Собственно научные факторы определялись стремлением марксистов-исследователей внести большую ясность в существо используемого ими научного метода. Эта работа, как правило, проводилась на основе всестороннего анализа произведений классиков марксизма. За образцы научной марксистской мысли брались не только произведения основоположников марксизма, но и ленинские работы.
Действие отмеченных выше факторов вело к тому, что вырабатывались и получали признание более очевидные признаки соответствия марксизму. Среди них наибольшее значение приобретали специфическая терминология исследования и соответствие цитатам классиков марксизма. Постепенно решение вопроса о критериях "марксичности" смещалось с анализа методологии исследования к поиску соответствия общепризнанным выводам, достигнутым ранее путем использования диалектико-материалистического метода (работы классиков марксизма-ленинизма).
Тем самым, вырабатывалась система шаблонов, на основании которых и делались выводы о соответствии исследовательских работ марксизму. В советской исторической литературе возникает тот метод, который в историографии обозначается как шаблонно-сравнительный.
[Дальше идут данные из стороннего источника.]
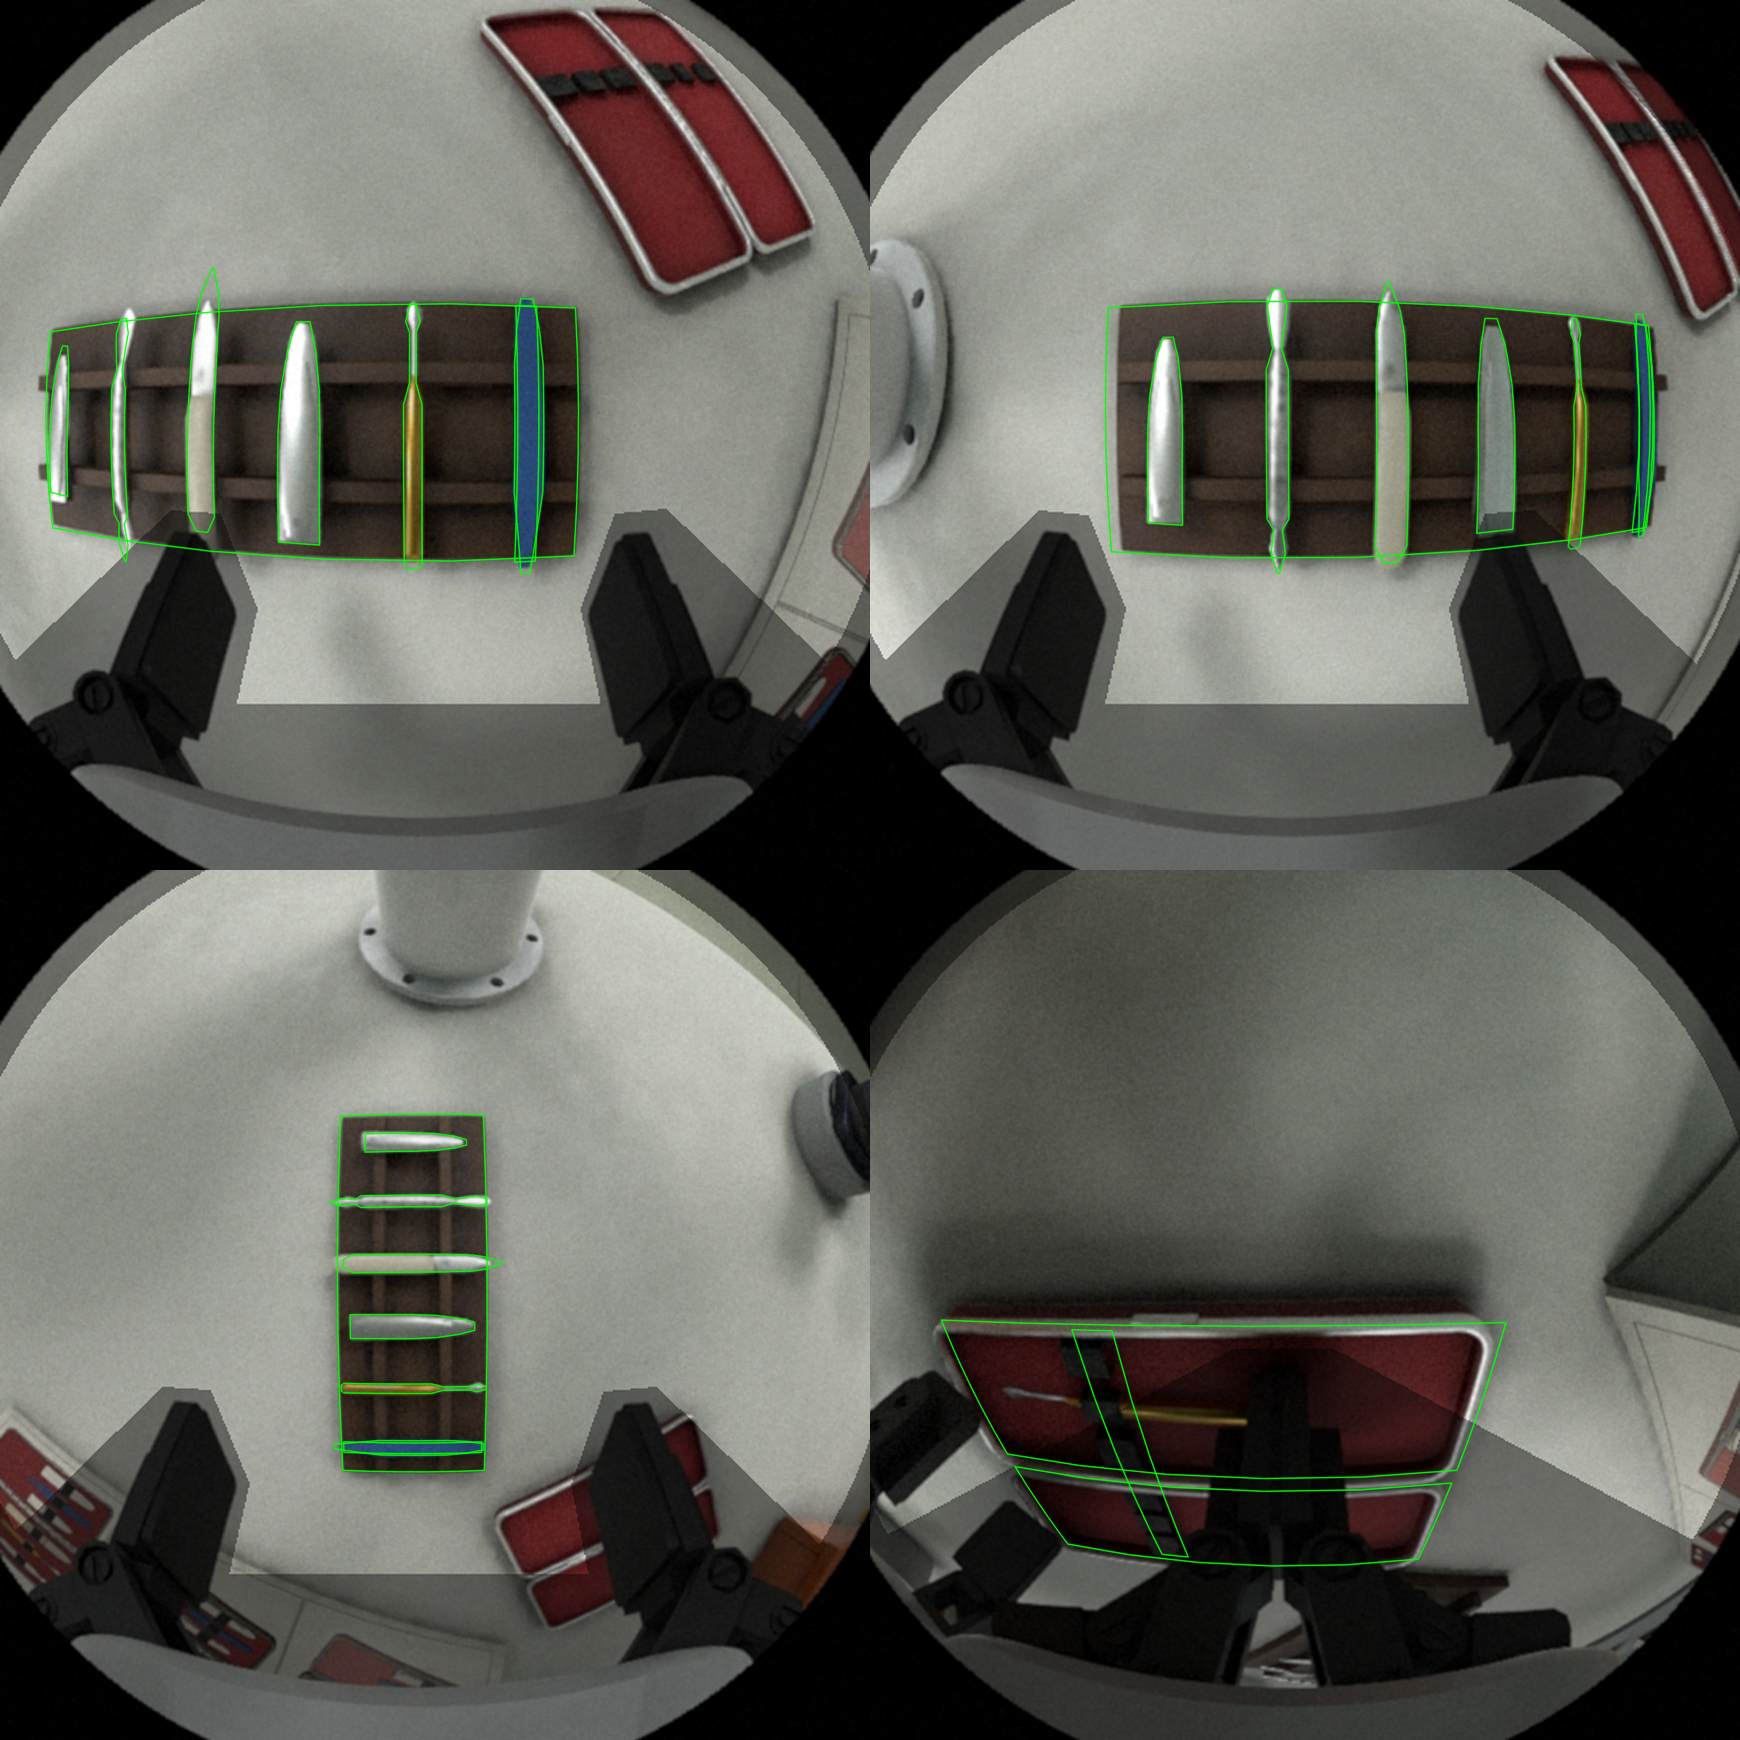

Вместе с тем идет формирование и системы шаблонов враждебных марксизму взглядов - "идеализм", субъективизм, "эклектизм" и т.п., а также нередко определяемых по именам их основателей или виднейших сторонников - "кантианство", "риккертианство", "взгляды Допша, Вебера" и т.п.
Работа и решения I Всесоюзной конференции историков-марксистов (28 декабря 1928 г. - январь 1929 г.) и I Всесоюзной конференции аграрников-марксистов (20-27 декабря 1929 г.), проведение под давлением власти выборов в Академию наук и фабрикация "академического дела" (5 ноября 1929 г. - 3 февраля 1931 г.) стали наглядными свидетельствами нарастания политического давления на историческую науку.
В этот же период проводятся спровоцированные научные дискуссии. Наиболее известна дискуссия в социологической секции Общества историков-марксистов "О некоторых предрассудках и суевериях в исторической науке". Большой резонанс получила оценка книги Д.М.Петрушевского "Очерки по экономической истории средневековой Европы" (М., 1928) как выступление против марксизма. Перевод научной дискуссии в эту плоскость соответствовал вненучным задачам ее организаторов, закладывались основы будущих "инквизиторских" методов борьбы с инакомыслием.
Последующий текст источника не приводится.